La Havane (AFP) – Donald Trump réélu en novembre? Ce serait “le pire” scénario pour les relations avec Cuba, assure dans un entretien à l’AFP Carlos Fernandez de Cossio, directeur général du département Etats-Unis au ministère cubain des Affaires étrangères.
“Si les Républicains gagnent (…), c’est un scénario très négatif” pour les relations bilatérales, déjà très tendues, estime le haut fonctionnaire, car “ce serait la continuité de l’actuelle politique d’agressivité contre notre pays”.
Depuis son arrivée à la Maison Blanche, Donald Trump a fait marche arrière dans la politique d’ouverture entre les deux pays initiée sous Barack Obama, marquée par une reprise historique des relations diplomatiques en 2015.
En 2019, son administration a renforcé l’embargo –en vigueur depuis 1962– via plus de 80 mesures, dont la moitié à caractère économique: obstacles à la livraison à Cuba de pétrole vénézuélien, pressions et poursuites contre des banques et entreprises étrangères travaillant avec l’île, restrictions aux visites d’Américains…
La pandémie de coronavirus n’a pas apporté de trêve à cette querelle diplomatique.
Alors que Cuba envoyait des médecins en renfort dans 24 pays, plusieurs hauts responsables américains ont dénoncé publiquement les conditions de travail de ces professionnels.
– “Prêts” à une rupture –
“Nous sommes extrêmement fiers de vous, les Cubano-Américains, et je suis heureux que vous soyez de mon côté”, a lancé mercredi, dans une vidéo sur Twitter, Donald Trump, soucieux de séduire la communauté cubaine exilée en Floride, Etat crucial pour sa réélection.

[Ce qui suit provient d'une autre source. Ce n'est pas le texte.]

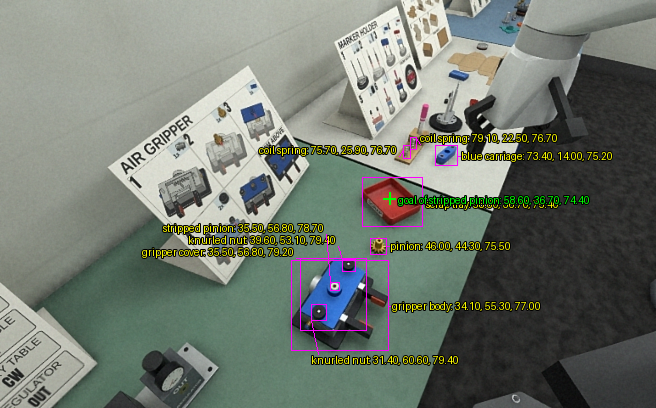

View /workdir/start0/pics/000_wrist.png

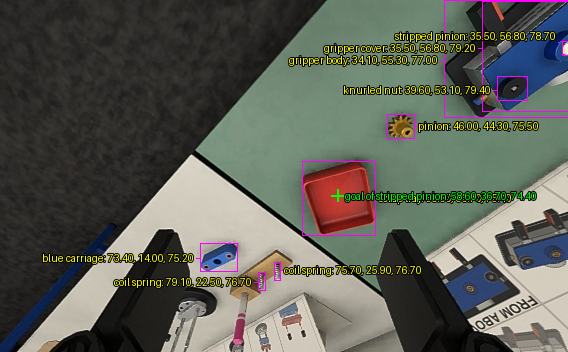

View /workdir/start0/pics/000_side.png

Il s’appuie en cela sur plusieurs exilés ou descendants d’exilés cubains, très critiques envers le gouvernement de La Havane, comme le sénateur Marco Rubio ou le membre de la Chambre des représentants Mario Diaz-Balart, tous deux de Floride.
Si Trump décroche un second mandat, le risque, selon M. Fernandez de Cossio, est qu'”il décide de maintenir ce groupuscule de personnes, avec une trajectoire anti-Cuba, à des postes aussi déterminants au sein du gouvernement”.
Malgré cette hostilité de Washington, “Cuba n’a pas intérêt à une rupture des relations avec les Etats-Unis” et “ce n’est pas notre intention de prendre l’initiative” d’une telle rupture, assure le représentant du ministère des Affaires étrangères. Mais “si cela arrive, nous somme prêts”.
Les Etats-Unis concentrent leurs reproches envers le gouvernement cubain autour de deux questions: les droits de l’homme et le soutien au gouvernement de Nicolas Maduro au Venezuela.
De son côté, le gouvernement cubain réfute l’existence de prisonniers politiques sur son sol, estimés à une centaine par plusieurs ONG, et nie toute présence militaire au Venezuela.
Entre les deux pays, comme un dialogue de sourds.
“Je dirais que les relations sont au plus bas de ces dernières années”, estime Carlos Fernandez de Cossio.
“Mais c’est très difficile d’utiliser un superlatif et de dire quel a été le moment le plus bas dans les relations. Il faut rappeler que ce pays a été l’objet d’invasion militaire, d’agressions, de menace nucléaire, donc c’est difficile de trouver le point le plus bas de l’histoire et de le comparer au moment actuel”.
– “Dialogue officiel minimal” –
L’ambassade américaine est toujours ouverte à La Havane mais elle est quasi-déserte depuis l’évacuation d’une partie de son personnel qui disait avoir subi de mystérieux incidents de santé.
Les services de visas sont suspendus et la chargée d’affaires Mara Tekach multiplie les déclarations critiques à l’égard du gouvernement.
Pour autant, La Havane ne prévoit pas de représailles contre les diplomates américains sur son sol. “Ce n’est pas nécessaire de les expulser”, juge M. Fernandez de Cossio. Dans les faits, “le dialogue officiel est minimal, quasi-nul”.
De l’éphémère période de détente ne subsistent qu’une “coopération minimale en matière migratoire et d’application de la loi”.
Un récent point de friction entre les deux pays a été l’acte d’un émigré cubain qui a tiré le 30 avril sur l’ambassade de Cuba à Washington, un acte qualifié de “terroriste” par La Havane.
L’homme, qui n’a causé que des dégâts matériels, a été arrêté et inculpé mais Cuba regrette de n’avoir reçu aucune communication officielle des autorités américaines.
Un silence “complice”, accuse le gouvernement cubain, qui assure que la politique d’hostilité de Washington est responsable des agissements de l’agresseur.